The fast-switching capability of SiC MOSFETs makes them particularly suitable for applications that operate at high frequencies. These applications range from hard-switching AC-DC stages exceeding 30 kHz to quasi-resonant or fully resonant topologies. They exhibit a significantly lower temperature dependence compared to Si IGBTs, lack a tail current during turn-off, and have lower input and output capacitances. These collectively contribute to decreased switching losses, and low switching losses (Esw) are pivotal for high switching frequencies. Thus, SiC MOSFETs allow for smaller passive components, resulting in more compact and efficient power converters.
However, the power cycling capability of SiC devices has been found to be lower than that of Si devices in the same current and voltage classes. The mechanism of aging in SiC devices is well understood. It is largely related to the degradation of the chip solder when soft soldering and aluminum bond wires are used. The unique material properties of SiC, including higher thermal conductivity, can lead to higher temperatures at the chip edge. Also, its higher Young’s modulus puts greater stress on the chip solder during power cycling.
To address the issue of chip-solder degradation, Infineon has introduced Easy1B and Easy2B modules that combine an aluminum nitride (AlN) ceramic substrate with the SiC MOSFET technology.
Use of Power Modules
Power modules, such as the Easy1B and Easy2B, offer enhanced power density and streamline the assembly process, simplifying or enabling automation. The integration of a ceramic insulator layer facilitates the isolation of high voltage from the heat sink. Through press-fit technology, these modules can be directly attached to the PCB without the need for a soldering process. A pre-applied thermal interface material eliminates the additional manual steps in the production line and allows for direct mounting onto the cooling plate.
Beyond saving time during the mounting process, press-fit pins significantly reduce both electrical and thermal contact resistance, making the technology a perfect fit for a wide range of currents. The gas-tight, vibration-resilient contact offers best-in-class reliability in different environments.
Within the Easy family, pins are soldered directly onto the direct copper bonding (DCB) substrate via rivets. This design allows for the power and control pins to be as close to the dies as possible. Thus, minimizing the commutation and control loops and optimizing performance.
The concept of modules incorporates chip parallelization, which guarantees optimal current sharing and uniform power dissipation across the product’s entire footprint. This eliminates the requirement for paralleling smaller devices at the PCB level. The considerable flexibility supports the mixing of different technologies and the realization of complex topologies in an optimal, symmetric, and low-inductive manner.

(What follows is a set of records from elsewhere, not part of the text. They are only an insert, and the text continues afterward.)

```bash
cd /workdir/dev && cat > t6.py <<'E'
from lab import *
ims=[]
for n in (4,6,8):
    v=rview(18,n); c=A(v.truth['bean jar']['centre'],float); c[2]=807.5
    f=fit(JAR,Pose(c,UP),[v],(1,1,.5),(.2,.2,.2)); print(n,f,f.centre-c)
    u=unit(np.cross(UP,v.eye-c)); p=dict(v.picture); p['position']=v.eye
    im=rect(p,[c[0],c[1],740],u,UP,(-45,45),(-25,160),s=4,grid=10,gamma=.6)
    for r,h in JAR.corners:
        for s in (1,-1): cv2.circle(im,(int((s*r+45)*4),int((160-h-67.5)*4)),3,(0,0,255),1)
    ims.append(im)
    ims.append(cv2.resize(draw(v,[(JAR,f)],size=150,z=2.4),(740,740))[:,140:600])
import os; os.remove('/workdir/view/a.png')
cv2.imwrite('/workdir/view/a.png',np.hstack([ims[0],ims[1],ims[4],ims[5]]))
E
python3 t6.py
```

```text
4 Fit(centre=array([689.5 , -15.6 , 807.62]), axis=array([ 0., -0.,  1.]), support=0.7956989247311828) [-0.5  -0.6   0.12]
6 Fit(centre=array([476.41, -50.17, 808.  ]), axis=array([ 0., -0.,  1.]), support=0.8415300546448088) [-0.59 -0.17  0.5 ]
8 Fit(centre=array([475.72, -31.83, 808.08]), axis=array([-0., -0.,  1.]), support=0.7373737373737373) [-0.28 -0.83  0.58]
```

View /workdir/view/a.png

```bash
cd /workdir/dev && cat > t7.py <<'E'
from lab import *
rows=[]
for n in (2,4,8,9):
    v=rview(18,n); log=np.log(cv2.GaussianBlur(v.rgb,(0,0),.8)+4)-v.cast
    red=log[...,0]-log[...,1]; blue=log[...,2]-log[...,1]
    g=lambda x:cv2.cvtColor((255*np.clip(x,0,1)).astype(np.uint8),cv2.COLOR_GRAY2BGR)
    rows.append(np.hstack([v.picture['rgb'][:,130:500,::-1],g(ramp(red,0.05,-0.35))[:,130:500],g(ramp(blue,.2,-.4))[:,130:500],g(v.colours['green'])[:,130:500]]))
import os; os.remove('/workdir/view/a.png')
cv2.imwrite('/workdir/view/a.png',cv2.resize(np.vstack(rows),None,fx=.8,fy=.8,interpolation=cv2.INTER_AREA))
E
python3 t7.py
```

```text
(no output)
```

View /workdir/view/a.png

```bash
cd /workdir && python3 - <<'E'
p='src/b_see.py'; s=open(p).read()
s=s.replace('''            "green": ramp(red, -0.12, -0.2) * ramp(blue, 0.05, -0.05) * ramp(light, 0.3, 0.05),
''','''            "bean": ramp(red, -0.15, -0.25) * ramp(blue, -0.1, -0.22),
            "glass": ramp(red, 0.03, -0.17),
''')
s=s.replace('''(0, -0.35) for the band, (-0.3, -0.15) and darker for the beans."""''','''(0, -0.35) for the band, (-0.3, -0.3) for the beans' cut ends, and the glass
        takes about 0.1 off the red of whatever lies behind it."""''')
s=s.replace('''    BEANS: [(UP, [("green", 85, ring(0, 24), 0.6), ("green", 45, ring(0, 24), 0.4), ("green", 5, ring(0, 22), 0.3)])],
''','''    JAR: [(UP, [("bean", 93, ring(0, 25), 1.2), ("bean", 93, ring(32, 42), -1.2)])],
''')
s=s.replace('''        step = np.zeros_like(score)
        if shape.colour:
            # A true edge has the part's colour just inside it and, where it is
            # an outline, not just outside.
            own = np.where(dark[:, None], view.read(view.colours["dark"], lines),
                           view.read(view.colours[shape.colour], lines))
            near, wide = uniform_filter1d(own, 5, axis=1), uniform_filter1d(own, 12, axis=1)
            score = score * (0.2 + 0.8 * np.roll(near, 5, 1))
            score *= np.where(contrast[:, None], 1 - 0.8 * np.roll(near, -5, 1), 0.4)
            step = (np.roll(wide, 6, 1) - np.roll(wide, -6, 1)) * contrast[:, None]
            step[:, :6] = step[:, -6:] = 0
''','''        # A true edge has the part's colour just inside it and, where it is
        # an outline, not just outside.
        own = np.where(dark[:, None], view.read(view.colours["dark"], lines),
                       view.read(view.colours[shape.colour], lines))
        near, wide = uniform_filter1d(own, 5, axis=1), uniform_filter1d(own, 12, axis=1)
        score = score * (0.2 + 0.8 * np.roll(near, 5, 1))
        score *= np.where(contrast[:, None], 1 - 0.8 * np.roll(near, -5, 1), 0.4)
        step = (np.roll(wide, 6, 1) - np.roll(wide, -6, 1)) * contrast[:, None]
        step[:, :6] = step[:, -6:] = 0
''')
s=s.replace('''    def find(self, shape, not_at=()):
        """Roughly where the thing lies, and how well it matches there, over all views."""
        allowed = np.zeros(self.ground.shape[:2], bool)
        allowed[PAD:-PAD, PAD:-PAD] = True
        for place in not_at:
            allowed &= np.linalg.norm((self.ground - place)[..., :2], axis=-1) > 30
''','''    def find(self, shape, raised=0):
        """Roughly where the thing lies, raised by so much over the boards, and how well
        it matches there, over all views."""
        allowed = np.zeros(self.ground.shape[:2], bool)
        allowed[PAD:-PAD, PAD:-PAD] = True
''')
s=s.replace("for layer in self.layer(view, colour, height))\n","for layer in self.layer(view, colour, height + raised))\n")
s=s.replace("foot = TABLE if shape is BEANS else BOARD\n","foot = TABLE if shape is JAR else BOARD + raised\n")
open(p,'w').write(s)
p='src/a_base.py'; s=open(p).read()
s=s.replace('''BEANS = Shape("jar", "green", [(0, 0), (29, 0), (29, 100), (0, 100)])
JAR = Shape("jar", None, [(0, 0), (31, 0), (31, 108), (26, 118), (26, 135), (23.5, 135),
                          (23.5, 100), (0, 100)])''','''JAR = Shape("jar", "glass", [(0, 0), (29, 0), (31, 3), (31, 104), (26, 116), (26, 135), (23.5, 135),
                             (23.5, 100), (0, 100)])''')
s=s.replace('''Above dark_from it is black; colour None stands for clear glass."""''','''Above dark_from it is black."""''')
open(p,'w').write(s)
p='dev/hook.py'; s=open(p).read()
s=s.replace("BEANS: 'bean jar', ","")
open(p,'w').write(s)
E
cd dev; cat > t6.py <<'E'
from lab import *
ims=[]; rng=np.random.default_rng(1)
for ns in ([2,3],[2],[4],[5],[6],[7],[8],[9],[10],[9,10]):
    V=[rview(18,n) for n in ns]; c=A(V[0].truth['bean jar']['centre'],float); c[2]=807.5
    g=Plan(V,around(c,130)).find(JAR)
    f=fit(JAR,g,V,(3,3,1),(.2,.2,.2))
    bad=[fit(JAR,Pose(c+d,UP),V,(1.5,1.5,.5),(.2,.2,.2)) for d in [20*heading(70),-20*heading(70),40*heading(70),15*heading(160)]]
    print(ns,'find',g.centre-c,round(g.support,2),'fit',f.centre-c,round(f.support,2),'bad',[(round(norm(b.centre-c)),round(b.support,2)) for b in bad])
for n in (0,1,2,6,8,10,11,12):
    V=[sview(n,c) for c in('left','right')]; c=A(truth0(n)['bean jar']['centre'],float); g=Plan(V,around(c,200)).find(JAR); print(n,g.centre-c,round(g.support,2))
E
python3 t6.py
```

Modules without a baseplate offer a more compact and lightweight design, making them well suited for space-constrained applications where size and weight are critical considerations. This compactness provides greater flexibility in system integration and miniaturization.
Thermal Performance
Effective thermal management is essential in power electronics design as it directly influences the efficiency and reliability of the power modules. Although Easy SiC modules can run at 175°C, operating under high temperatures significantly increases the conduction losses and reduces the output current and system efficiency. It can also compromise the performance and safety of the cooling concept. To operate at higher temperatures, costlier PCB materials and components rated for higher temperatures might be required.
Incorporating an AlN ceramic substrate into a baseplate-less SiC power module offers numerous benefits over traditional solutions, especially related to thermal performance. AlN offers superior thermal conductivity performance, which is seven to eight times higher than that of the widely used aluminum oxide (Al2O3).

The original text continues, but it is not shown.